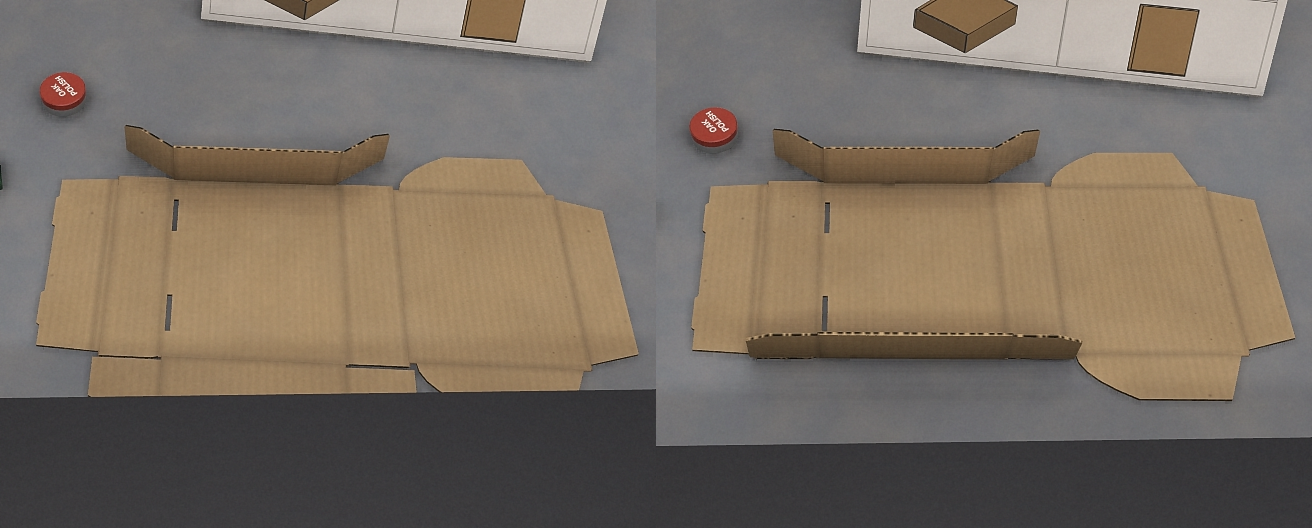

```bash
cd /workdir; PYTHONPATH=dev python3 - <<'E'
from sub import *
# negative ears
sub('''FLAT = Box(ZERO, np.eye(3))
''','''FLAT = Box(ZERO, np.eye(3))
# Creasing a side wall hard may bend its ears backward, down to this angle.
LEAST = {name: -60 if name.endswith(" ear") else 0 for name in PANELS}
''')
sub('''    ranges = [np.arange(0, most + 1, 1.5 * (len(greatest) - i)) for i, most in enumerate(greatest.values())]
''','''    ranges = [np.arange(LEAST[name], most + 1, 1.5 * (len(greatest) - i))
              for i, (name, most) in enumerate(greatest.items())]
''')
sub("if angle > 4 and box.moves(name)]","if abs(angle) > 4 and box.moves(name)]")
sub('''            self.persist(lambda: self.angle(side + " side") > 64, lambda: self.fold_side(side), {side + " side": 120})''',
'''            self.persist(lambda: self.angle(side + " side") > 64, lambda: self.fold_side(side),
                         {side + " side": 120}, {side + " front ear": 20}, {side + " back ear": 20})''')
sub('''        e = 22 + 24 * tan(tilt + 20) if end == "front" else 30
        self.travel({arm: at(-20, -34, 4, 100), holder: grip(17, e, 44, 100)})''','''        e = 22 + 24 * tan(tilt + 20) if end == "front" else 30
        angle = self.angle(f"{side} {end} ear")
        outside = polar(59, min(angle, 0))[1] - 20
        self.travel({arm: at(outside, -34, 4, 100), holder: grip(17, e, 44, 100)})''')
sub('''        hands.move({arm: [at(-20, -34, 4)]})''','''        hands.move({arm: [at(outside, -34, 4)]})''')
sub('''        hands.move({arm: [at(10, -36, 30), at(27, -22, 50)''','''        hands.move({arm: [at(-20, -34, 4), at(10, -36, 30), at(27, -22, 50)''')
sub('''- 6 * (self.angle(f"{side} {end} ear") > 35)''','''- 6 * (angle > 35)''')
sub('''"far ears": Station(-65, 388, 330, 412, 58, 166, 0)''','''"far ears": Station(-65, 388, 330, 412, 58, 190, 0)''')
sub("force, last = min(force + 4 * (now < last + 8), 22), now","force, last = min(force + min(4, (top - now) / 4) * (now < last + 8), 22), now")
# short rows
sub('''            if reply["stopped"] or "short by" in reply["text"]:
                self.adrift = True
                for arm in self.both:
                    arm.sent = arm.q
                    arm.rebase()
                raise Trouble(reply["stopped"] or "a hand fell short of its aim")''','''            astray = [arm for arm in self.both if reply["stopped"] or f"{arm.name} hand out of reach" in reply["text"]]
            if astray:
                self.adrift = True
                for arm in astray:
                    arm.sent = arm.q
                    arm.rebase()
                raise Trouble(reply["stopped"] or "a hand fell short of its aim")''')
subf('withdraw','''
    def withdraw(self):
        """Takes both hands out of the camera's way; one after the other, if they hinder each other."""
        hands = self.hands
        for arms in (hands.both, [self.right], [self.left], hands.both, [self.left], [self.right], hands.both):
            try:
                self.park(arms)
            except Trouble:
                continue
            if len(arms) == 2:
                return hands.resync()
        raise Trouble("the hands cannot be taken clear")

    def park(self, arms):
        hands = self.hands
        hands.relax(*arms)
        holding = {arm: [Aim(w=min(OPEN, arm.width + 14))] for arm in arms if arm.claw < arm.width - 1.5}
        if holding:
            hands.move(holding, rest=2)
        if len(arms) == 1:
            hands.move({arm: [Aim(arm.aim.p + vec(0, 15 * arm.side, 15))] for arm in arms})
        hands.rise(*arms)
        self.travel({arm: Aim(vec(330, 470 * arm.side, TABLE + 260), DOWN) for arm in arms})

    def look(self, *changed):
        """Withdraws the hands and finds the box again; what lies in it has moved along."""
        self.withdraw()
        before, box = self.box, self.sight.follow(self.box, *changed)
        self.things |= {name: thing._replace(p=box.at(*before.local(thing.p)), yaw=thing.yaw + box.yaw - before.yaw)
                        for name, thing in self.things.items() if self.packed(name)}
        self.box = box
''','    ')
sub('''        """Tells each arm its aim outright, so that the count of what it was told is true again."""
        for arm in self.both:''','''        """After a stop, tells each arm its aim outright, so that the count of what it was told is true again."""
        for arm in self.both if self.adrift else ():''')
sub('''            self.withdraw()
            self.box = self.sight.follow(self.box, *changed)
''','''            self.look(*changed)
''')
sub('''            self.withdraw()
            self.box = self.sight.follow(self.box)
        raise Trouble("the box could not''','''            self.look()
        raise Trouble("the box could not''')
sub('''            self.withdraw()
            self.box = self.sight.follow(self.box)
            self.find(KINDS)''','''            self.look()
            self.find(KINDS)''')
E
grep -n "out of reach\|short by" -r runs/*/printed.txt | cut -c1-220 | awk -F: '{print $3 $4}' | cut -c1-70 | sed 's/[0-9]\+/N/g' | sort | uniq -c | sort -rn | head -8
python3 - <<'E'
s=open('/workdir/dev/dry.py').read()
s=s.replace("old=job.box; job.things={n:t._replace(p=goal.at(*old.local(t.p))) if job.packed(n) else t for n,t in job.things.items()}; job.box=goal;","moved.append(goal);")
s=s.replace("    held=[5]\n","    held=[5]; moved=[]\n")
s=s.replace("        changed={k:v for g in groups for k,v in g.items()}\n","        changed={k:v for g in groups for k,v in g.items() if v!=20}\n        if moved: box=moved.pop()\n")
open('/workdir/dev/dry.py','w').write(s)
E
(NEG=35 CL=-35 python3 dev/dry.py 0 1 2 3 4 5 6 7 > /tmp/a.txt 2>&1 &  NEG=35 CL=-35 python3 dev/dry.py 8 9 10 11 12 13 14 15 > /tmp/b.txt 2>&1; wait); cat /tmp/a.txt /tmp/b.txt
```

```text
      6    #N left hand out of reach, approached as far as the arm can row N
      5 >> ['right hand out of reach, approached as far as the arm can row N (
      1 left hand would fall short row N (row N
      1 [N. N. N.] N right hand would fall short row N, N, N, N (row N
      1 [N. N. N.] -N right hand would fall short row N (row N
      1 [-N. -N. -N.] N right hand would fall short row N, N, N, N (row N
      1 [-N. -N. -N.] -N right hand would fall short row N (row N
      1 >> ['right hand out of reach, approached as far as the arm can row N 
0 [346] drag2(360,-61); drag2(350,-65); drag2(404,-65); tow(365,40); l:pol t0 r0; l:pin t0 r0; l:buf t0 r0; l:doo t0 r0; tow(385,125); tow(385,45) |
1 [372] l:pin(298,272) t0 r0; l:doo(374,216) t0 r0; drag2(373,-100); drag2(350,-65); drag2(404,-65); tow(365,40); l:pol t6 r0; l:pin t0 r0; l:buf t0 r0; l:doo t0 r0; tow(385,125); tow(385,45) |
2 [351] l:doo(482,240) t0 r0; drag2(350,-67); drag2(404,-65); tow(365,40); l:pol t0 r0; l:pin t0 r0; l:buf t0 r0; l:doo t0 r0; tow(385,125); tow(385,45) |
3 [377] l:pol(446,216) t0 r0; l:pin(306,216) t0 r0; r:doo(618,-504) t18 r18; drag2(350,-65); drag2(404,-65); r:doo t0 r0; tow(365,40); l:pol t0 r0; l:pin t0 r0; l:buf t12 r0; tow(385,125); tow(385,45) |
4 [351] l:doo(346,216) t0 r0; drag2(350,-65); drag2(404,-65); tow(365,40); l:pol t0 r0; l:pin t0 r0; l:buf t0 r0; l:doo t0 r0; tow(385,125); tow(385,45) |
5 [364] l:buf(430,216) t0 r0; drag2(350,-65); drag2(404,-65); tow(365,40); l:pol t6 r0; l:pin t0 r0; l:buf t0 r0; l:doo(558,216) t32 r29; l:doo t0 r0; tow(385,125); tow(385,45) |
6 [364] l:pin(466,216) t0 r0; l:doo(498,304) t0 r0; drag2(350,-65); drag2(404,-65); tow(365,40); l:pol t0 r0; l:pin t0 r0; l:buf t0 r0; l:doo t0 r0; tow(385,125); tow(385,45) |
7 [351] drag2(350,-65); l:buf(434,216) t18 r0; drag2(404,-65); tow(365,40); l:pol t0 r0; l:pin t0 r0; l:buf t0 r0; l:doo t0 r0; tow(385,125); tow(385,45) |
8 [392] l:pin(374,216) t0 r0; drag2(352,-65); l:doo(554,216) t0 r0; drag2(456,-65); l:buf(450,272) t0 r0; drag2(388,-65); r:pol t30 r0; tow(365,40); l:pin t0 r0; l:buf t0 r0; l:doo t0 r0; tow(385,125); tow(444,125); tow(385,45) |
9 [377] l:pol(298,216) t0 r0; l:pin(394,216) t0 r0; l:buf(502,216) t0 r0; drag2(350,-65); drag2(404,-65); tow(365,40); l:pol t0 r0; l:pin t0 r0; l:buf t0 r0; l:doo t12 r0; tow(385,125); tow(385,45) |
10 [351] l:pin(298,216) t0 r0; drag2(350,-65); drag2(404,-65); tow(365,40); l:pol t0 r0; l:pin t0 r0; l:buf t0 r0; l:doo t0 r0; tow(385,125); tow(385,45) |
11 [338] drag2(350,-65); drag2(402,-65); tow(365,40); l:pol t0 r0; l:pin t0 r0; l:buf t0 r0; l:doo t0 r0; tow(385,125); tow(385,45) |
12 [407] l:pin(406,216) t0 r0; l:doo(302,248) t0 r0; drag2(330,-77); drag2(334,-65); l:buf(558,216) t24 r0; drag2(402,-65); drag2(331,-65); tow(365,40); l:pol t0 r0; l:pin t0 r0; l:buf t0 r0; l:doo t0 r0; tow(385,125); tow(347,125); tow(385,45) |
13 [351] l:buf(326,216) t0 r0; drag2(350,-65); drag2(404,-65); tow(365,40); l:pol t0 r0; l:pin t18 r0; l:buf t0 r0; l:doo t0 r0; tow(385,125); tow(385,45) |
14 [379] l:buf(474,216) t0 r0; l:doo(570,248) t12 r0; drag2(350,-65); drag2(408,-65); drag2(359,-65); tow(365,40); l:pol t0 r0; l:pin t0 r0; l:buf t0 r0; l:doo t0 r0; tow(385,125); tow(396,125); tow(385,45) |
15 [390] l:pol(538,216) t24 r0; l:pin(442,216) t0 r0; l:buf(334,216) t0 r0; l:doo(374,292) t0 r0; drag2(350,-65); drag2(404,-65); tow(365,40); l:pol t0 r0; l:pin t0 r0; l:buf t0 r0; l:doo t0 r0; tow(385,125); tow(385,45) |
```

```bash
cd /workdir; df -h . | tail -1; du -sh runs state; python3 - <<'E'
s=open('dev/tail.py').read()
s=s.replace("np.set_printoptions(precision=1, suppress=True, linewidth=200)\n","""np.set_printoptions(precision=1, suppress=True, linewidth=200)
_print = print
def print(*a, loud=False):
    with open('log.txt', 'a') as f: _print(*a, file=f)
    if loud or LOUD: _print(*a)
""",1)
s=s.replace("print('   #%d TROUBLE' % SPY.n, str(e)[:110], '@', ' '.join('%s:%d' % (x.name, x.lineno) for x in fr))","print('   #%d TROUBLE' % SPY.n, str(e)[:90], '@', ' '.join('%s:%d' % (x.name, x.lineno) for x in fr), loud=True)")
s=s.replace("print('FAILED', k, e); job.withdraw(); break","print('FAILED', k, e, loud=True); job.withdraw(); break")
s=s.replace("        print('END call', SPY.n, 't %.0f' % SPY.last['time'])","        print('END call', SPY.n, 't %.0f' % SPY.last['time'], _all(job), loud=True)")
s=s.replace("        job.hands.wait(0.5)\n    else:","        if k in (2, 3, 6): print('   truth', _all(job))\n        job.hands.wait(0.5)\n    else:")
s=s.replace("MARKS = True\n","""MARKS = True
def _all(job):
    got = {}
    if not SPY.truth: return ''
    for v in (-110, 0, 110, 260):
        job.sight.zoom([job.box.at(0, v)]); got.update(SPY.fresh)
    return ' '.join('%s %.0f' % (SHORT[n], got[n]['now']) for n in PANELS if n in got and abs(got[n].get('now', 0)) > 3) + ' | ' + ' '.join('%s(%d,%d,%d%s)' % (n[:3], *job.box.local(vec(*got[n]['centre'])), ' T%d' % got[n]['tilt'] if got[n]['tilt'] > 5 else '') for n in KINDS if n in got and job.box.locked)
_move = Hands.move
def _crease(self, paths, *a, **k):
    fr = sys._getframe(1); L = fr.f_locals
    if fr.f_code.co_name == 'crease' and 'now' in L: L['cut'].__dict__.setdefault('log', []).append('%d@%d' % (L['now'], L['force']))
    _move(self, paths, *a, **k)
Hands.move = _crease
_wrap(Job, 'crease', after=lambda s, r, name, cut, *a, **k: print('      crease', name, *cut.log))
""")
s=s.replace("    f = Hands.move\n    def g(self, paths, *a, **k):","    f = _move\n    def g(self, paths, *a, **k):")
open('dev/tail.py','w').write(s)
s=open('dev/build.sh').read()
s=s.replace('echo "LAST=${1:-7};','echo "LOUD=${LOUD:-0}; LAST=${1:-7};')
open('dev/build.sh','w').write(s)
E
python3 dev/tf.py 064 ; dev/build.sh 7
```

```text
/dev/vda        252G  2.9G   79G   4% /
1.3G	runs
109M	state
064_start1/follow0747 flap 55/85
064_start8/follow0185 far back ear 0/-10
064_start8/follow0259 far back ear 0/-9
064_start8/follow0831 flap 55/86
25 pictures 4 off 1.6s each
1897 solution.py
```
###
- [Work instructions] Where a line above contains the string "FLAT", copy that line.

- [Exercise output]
sub('''FLAT = Box(ZERO, np.eye(3))
''','''FLAT = Box(ZERO, np.eye(3))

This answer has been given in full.